Regional integration,inter-dependence undermined, says ex-Foreign Secy

Brexit catastrophic, says former FM Bogollagama




By Shamindra Ferdinando

Former Foreign Minister Rohitha Bogollagama yesterday asserted that UK’s exit from the EU would certainly hurt Sri Lanka.

Bogollagama said the Brexit couldn’t have happened at a worse time for Sri Lanka, particularly against the backdrop of the ongoing negotiations to regain GSP plus trade concessions.

Responding to a query, Bogollagama told The Island that the British exit would cause chaos in both UK as well as EU territory, thereby affecting large markets and resulting in catastrophic losses to smaller economies.

The stabilization process would take time and smaller economies could be badly affected, Bogollagama said, urging the government to review the situation as a matter of utmost priority.


The former Minister said that the Sirisena-Wickremesinghe government had blundered by backing Cameron as well as

Labour led campaign to remain within the EU. Pointing out that an influential section of outgoing Premier David Cameron’s Conservative party had strongly campaigned for the UK exit, Bogollagama said that the government should have remained neutral.
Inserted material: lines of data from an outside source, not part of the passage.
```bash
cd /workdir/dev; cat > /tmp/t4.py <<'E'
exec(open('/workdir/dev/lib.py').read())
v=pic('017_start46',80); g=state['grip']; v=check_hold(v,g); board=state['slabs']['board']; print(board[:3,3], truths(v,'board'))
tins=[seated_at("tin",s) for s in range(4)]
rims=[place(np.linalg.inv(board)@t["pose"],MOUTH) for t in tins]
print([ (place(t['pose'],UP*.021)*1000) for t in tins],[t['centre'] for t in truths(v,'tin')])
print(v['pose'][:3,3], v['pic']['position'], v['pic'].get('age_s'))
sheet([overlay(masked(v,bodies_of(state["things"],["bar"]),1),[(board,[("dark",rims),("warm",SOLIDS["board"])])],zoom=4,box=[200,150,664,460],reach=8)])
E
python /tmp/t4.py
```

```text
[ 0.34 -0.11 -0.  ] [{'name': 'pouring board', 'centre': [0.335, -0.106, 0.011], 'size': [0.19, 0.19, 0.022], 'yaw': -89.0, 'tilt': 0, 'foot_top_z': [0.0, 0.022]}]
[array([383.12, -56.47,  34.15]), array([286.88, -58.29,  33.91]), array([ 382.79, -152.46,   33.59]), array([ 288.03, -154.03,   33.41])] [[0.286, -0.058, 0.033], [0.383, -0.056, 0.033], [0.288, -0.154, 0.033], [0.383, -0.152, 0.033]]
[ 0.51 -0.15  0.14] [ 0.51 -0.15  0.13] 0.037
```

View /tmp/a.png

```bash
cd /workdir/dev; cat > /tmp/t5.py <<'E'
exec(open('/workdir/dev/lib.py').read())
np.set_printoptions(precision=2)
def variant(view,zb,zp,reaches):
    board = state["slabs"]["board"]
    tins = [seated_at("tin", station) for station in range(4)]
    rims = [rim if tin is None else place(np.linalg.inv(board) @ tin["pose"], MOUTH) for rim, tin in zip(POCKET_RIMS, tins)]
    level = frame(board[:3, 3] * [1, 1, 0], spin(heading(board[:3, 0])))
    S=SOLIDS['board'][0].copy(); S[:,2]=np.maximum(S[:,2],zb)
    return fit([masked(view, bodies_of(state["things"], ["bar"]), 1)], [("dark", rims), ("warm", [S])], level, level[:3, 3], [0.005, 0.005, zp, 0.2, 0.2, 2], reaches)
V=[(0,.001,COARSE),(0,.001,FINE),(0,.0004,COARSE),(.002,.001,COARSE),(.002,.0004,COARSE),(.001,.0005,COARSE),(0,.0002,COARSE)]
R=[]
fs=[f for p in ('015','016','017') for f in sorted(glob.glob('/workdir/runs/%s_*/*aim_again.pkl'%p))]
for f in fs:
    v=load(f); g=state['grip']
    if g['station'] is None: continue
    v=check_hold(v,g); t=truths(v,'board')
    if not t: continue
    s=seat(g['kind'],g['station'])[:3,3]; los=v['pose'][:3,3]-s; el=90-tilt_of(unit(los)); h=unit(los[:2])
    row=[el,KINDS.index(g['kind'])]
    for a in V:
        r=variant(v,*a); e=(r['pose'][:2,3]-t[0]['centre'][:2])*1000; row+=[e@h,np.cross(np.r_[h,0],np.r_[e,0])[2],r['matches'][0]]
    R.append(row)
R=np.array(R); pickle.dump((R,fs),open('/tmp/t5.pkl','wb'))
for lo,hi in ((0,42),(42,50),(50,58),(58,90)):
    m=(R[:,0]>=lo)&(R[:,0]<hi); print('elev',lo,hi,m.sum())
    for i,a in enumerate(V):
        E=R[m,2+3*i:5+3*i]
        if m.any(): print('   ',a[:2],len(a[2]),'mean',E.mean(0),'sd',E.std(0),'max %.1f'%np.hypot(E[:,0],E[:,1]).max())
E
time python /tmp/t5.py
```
Both the government and the influential diaspora groups backed Cameron’s campaign.

Bogollagama said that Brexit would surely inspire nationalist sentiments in other EU territories leading to political upheaval. Premier Cameron’s successor would pursue a British first policy, thereby compelling all nations, including Sri Lanka to seek enhanced bilateral relations.

Bogollagama emphasized that EU wouldn’t be really EU without the UK and the British exit was certainly one of the most significant events to take place this century.

Former Foreign Secretary H. M. G. S. Palihakkara, too, declared that Brexit would be disadvantageous to Sri Lanka. The veteran said that the overwhelming British vote to secede underscored that regional integration and interdependence of states weren’t the panacea for problems. The UK move would strengthen those who had been pushing for traditional sovereignty and heritage at the expense of much touted European integration. Palihakkara stressed that ‘Brexit’ was likely to influence similar sentiments in other parts of the world. Palihakkara, who had been Sri Lanka’s Permanent Representative to UN in New York said that such an eventuality would have been unthinkable about a year ago. Many wouldn’t have taken ‘yes’ vote for ‘Brexit’ seriously at the time, Cameron won May 2015 parliamentary polls, Palihakkara said.

Asked whether ‘Brexit’ would be advantageous to Sri Lanka, a serving diplomat told The Island that it would cut both ways. The diplomat said that perhaps it would be easier to deal bilaterally with the EU rather than in a grouping. But the need to positively engage the UK in a more concerted manner should be a high priority, the official said, adding that a re-thinking of strategy was required.

A senior spokesperson for the Global Sri Lanka Forum (GSLF) told The Island that the Brexit as well as its impact on other countries within the grouping would certainly weaken those promoting separatist sentiments. Asked to explain, Diaspora groups, particularly those based in the UK had brazenly exploited major political parties to influence the EU ban on fish exports from Sri Lanka as well as GSP plus. European politicians had no option but to dance to the tune of those who could have delivered sizable block votes to them; the spokesperson said, adding that the EU played a pivotal role in US-led project to adopt a resolution on Sri Lanka at the Geneva-based United Nations Human Rights Council (UNHRC). The GSLF expressed confidence that the next British government would certainly change its position vis a vis Sri Lanka. Cameron’s efforts to appease the Diaspora over the past 18 months should be compared with British action aimed at hauling Sri Lanka up before a hybrid war crimes court, the spokesperson said.